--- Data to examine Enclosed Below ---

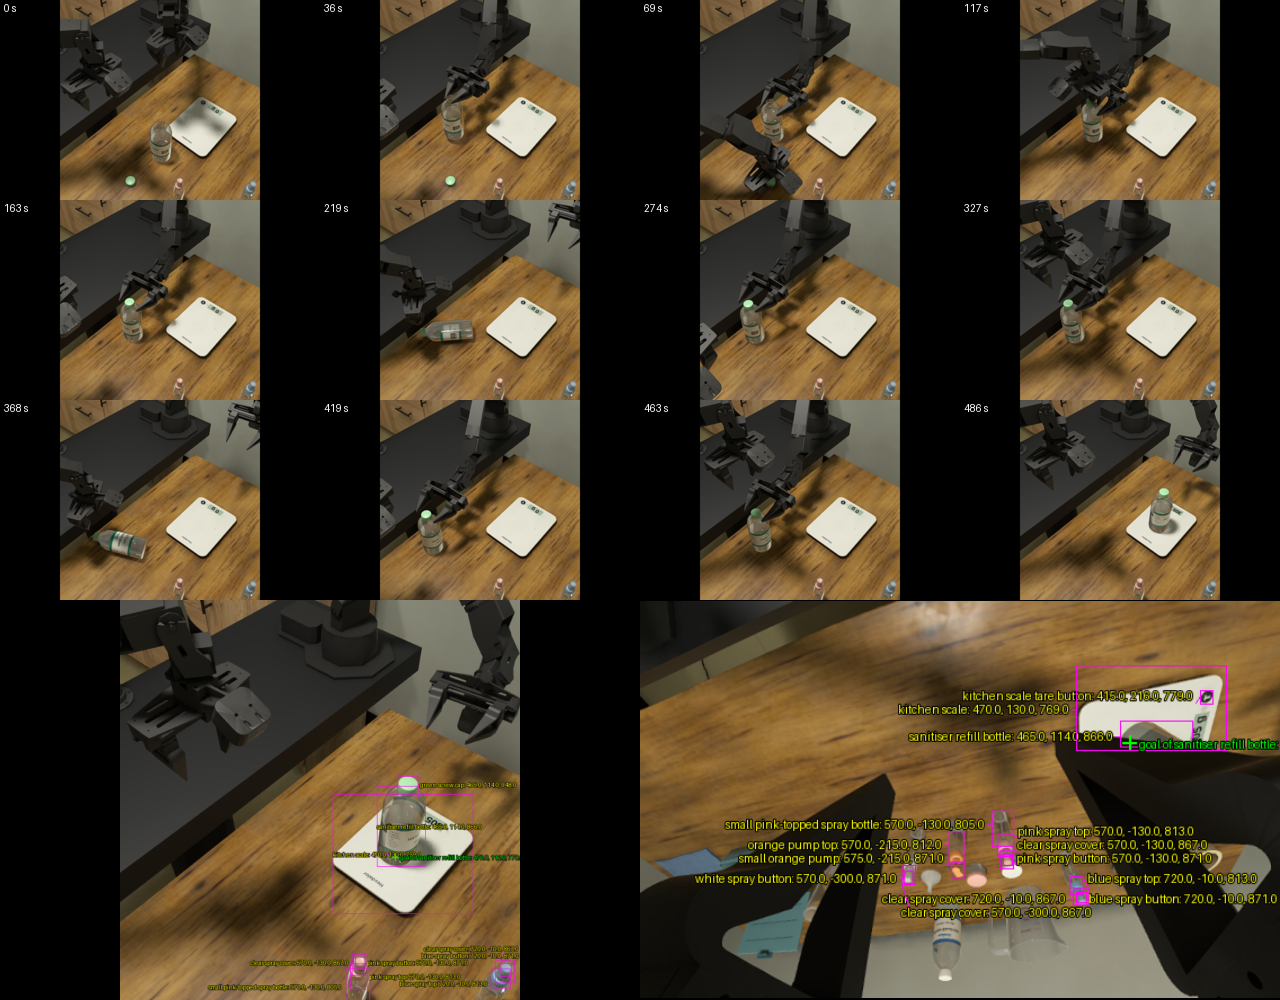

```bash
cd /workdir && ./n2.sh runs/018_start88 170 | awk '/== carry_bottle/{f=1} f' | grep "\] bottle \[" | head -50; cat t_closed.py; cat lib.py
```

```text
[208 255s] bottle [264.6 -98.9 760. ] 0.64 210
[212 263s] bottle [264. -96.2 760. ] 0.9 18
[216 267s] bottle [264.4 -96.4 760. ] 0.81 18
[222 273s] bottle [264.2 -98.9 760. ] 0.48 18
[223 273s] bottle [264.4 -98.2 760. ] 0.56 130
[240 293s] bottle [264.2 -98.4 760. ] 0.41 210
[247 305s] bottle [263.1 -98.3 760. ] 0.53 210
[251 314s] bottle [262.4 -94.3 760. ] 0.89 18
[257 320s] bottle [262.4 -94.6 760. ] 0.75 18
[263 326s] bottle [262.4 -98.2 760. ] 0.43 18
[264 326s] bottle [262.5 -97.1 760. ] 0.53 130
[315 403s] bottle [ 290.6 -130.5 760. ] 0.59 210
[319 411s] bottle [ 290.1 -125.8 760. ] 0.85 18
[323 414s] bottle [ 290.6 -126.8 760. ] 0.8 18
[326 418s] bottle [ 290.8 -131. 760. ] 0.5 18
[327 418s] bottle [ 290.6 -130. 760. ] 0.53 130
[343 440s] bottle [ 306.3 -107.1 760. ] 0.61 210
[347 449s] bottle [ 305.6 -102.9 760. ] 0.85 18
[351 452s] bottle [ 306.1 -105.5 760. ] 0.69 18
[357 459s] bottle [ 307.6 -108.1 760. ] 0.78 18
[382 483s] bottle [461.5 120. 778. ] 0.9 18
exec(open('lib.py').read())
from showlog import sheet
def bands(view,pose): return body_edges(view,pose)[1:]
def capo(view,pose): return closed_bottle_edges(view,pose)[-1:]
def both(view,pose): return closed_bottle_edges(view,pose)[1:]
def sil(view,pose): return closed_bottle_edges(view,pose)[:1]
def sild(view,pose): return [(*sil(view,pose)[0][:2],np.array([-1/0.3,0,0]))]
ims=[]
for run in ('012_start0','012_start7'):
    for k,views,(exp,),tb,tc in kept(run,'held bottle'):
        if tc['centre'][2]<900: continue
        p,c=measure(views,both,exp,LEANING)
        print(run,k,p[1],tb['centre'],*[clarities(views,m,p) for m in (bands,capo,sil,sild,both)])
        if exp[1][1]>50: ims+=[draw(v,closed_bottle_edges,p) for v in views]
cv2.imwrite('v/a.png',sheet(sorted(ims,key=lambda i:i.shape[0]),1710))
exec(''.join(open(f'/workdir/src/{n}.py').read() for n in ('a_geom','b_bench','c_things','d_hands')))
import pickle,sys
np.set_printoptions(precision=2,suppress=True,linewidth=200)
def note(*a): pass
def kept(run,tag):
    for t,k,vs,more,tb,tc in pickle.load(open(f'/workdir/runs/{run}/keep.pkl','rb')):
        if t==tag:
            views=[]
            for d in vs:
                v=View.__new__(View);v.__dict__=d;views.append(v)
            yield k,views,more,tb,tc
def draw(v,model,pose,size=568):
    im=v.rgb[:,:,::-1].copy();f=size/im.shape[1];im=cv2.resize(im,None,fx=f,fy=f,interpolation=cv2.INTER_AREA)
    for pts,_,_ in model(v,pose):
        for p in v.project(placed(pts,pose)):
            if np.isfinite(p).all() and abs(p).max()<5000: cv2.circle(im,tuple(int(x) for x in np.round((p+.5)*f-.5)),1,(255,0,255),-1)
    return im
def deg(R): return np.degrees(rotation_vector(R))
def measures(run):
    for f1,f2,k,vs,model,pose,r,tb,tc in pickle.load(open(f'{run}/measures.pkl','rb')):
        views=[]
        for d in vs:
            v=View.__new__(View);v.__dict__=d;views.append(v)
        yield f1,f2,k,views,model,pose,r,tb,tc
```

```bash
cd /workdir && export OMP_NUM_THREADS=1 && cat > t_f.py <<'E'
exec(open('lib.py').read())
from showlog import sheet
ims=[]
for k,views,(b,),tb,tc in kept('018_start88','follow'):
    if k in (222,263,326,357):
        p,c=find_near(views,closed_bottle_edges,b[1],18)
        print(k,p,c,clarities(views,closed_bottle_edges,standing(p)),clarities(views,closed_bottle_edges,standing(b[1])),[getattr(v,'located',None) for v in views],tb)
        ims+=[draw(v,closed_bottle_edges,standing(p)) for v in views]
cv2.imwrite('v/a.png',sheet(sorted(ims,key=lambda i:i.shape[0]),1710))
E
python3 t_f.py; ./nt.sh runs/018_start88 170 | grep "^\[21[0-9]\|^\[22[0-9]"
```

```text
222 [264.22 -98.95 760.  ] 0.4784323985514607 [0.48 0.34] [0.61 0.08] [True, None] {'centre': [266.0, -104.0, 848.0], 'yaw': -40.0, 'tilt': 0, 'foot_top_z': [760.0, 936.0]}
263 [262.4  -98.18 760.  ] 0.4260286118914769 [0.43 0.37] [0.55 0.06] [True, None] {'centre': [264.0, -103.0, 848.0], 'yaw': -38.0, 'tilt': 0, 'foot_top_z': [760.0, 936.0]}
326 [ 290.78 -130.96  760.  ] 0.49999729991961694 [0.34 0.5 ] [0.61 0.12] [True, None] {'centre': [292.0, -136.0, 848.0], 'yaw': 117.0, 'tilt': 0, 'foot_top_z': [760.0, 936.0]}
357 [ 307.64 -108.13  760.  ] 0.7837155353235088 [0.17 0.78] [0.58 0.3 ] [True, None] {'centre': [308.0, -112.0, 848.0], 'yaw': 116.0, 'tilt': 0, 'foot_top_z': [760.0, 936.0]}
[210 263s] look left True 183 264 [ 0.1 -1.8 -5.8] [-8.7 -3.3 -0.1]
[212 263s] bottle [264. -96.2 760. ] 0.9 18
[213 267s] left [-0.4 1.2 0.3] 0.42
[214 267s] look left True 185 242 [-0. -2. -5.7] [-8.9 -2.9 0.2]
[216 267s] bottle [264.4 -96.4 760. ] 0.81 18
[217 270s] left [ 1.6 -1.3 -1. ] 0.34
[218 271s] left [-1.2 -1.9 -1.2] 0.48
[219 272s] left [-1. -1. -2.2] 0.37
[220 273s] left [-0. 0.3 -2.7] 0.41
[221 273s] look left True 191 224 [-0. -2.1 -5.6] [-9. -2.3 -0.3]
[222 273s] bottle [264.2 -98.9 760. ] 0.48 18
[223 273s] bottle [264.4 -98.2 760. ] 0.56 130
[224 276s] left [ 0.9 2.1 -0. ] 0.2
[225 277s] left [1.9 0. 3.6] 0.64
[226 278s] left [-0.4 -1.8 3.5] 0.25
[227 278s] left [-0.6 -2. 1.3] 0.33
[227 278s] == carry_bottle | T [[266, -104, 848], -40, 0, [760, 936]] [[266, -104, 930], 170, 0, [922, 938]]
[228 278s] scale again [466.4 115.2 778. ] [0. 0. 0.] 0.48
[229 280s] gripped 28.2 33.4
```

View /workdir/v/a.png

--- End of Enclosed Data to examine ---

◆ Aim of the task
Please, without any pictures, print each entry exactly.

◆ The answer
```bash
cd /workdir && ./n2.sh runs/018_start88 170 | awk '/== carry_bottle/{f=1} f' | grep "\] bottle \[" | head -50; cat t_closed.py; cat lib.py
```

```text
[208 255s] bottle [264.6 -98.9 760. ] 0.64 210
[212 263s] bottle [264. -96.2 760. ] 0.9 18
[216 267s] bottle [264.4 -96.4 760. ] 0.81 18
[222 273s] bottle [264.2 -98.9 760. ] 0.48 18
[223 273s] bottle [264.4 -98.2 760. ] 0.56 130
[240 293s] bottle [264.2 -98.4 760. ] 0.41 210
[247 305s] bottle [263.1 -98.3 760. ] 0.53 210
[251 314s] bottle [262.4 -94.3 760. ] 0.89 18
[257 320s] bottle [262.4 -94.6 760. ] 0.75 18
[263 326s] bottle [262.4 -98.2 760. ] 0.43 18
[264 326s] bottle [262.5 -97.1 760. ] 0.53 130
[315 403s] bottle [ 290.6 -130.5 760. ] 0.59 210
[319 411s] bottle [ 290.1 -125.8 760. ] 0.85 18
[323 414s] bottle [ 290.6 -126.8 760. ] 0.8 18
[326 418s] bottle [ 290.8 -131. 760. ] 0.5 18
[327 418s] bottle [ 290.6 -130. 760. ] 0.53 130
[343 440s] bottle [ 306.3 -107.1 760. ] 0.61 210
[347 449s] bottle [ 305.6 -102.9 760. ] 0.85 18
[351 452s] bottle [ 306.1 -105.5 760. ] 0.69 18
[357 459s] bottle [ 307.6 -108.1 760. ] 0.78 18
[382 483s] bottle [461.5 120. 778. ] 0.9 18
exec(open('lib.py').read())
from showlog import sheet
def bands(view,pose): return body_edges(view,pose)[1:]
def capo(view,pose): return closed_bottle_edges(view,pose)[-1:]
def both(view,pose): return closed_bottle_edges(view,pose)[1:]
def sil(view,pose): return closed_bottle_edges(view,pose)[:1]
def sild(view,pose): return [(*sil(view,pose)[0][:2],np.array([-1/0.3,0,0]))]
ims=[]
for run in ('012_start0','012_start7'):
    for k,views,(exp,),tb,tc in kept(run,'held bottle'):
        if tc['centre'][2]<900: continue
        p,c=measure(views,both,exp,LEANING)
        print(run,k,p[1],tb['centre'],*[clarities(views,m,p) for m in (bands,capo,sil,sild,both)])
        if exp[1][1]>50: ims+=[draw(v,closed_bottle_edges,p) for v in views]
cv2.imwrite('v/a.png',sheet(sorted(ims,key=lambda i:i.shape[0]),1710))
exec(''.join(open(f'/workdir/src/{n}.py').read() for n in ('a_geom','b_bench','c_things','d_hands')))
import pickle,sys
np.set_printoptions(precision=2,suppress=True,linewidth=200)
def note(*a): pass
def kept(run,tag):
    for t,k,vs,more,tb,tc in pickle.load(open(f'/workdir/runs/{run}/keep.pkl','rb')):
        if t==tag:
            views=[]
            for d in vs:
                v=View.__new__(View);v.__dict__=d;views.append(v)
            yield k,views,more,tb,tc
def draw(v,model,pose,size=568):
    im=v.rgb[:,:,::-1].copy();f=size/im.shape[1];im=cv2.resize(im,None,fx=f,fy=f,interpolation=cv2.INTER_AREA)
    for pts,_,_ in model(v,pose):
        for p in v.project(placed(pts,pose)):
            if np.isfinite(p).all() and abs(p).max()<5000: cv2.circle(im,tuple(int(x) for x in np.round((p+.5)*f-.5)),1,(255,0,255),-1)
    return im
def deg(R): return np.degrees(rotation_vector(R))
def measures(run):
    for f1,f2,k,vs,model,pose,r,tb,tc in pickle.load(open(f'{run}/measures.pkl','rb')):
        views=[]
        for d in vs:
            v=View.__new__(View);v.__dict__=d;views.append(v)
        yield f1,f2,k,views,model,pose,r,tb,tc
```

```bash
cd /workdir && export OMP_NUM_THREADS=1 && cat > t_f.py <<'E'
exec(open('lib.py').read())
from showlog import sheet
ims=[]
for k,views,(b,),tb,tc in kept('018_start88','follow'):
    if k in (222,263,326,357):
        p,c=find_near(views,closed_bottle_edges,b[1],18)
        print(k,p,c,clarities(views,closed_bottle_edges,standing(p)),clarities(views,closed_bottle_edges,standing(b[1])),[getattr(v,'located',None) for v in views],tb)
        ims+=[draw(v,closed_bottle_edges,standing(p)) for v in views]
cv2.imwrite('v/a.png',sheet(sorted(ims,key=lambda i:i.shape[0]),1710))
E
python3 t_f.py; ./nt.sh runs/018_start88 170 | grep "^\[21[0-9]\|^\[22[0-9]"
```

```text
222 [264.22 -98.95 760.  ] 0.4784323985514607 [0.48 0.34] [0.61 0.08] [True, None] {'centre': [266.0, -104.0, 848.0], 'yaw': -40.0, 'tilt': 0, 'foot_top_z': [760.0, 936.0]}
263 [262.4  -98.18 760.  ] 0.4260286118914769 [0.43 0.37] [0.55 0.06] [True, None] {'centre': [264.0, -103.0, 848.0], 'yaw': -38.0, 'tilt': 0, 'foot_top_z': [760.0, 936.0]}
326 [ 290.78 -130.96  760.  ] 0.49999729991961694 [0.34 0.5 ] [0.61 0.12] [True, None] {'centre': [292.0, -136.0, 848.0], 'yaw': 117.0, 'tilt': 0, 'foot_top_z': [760.0, 936.0]}
357 [ 307.64 -108.13  760.  ] 0.7837155353235088 [0.17 0.78] [0.58 0.3 ] [True, None] {'centre': [308.0, -112.0, 848.0], 'yaw': 116.0, 'tilt': 0, 'foot_top_z': [760.0, 936.0]}
[210 263s] look left True 183 264 [ 0.1 -1.8 -5.8] [-8.7 -3.3 -0.1]
[212 263s] bottle [264. -96.2 760. ] 0.9 18
[213 267s] left [-0.4 1.2 0.3] 0.42
[214 267s] look left True 185 242 [-0. -2. -5.7] [-8.9 -2.9 0.2]
[216 267s] bottle [264.4 -96.4 760. ] 0.81 18
[217 270s] left [ 1.6 -1.3 -1. ] 0.34
[218 271s] left [-1.2 -1.9 -1.2] 0.48
[219 272s] left [-1. -1. -2.2] 0.37
[220 273s] left [-0. 0.3 -2.7] 0.41
[221 273s] look left True 191 224 [-0. -2.1 -5.6] [-9. -2.3 -0.3]
[222 273s] bottle [264.2 -98.9 760. ] 0.48 18
[223 273s] bottle [264.4 -98.2 760. ] 0.56 130
[224 276s] left [ 0.9 2.1 -0. ] 0.2
[225 277s] left [1.9 0. 3.6] 0.64
[226 278s] left [-0.4 -1.8 3.5] 0.25
[227 278s] left [-0.6 -2. 1.3] 0.33
[227 278s] == carry_bottle | T [[266, -104, 848], -40, 0, [760, 936]] [[266, -104, 930], 170, 0, [922, 938]]
[228 278s] scale again [466.4 115.2 778. ] [0. 0. 0.] 0.48
[229 280s] gripped 28.2 33.4
```

View /workdir/v/a.png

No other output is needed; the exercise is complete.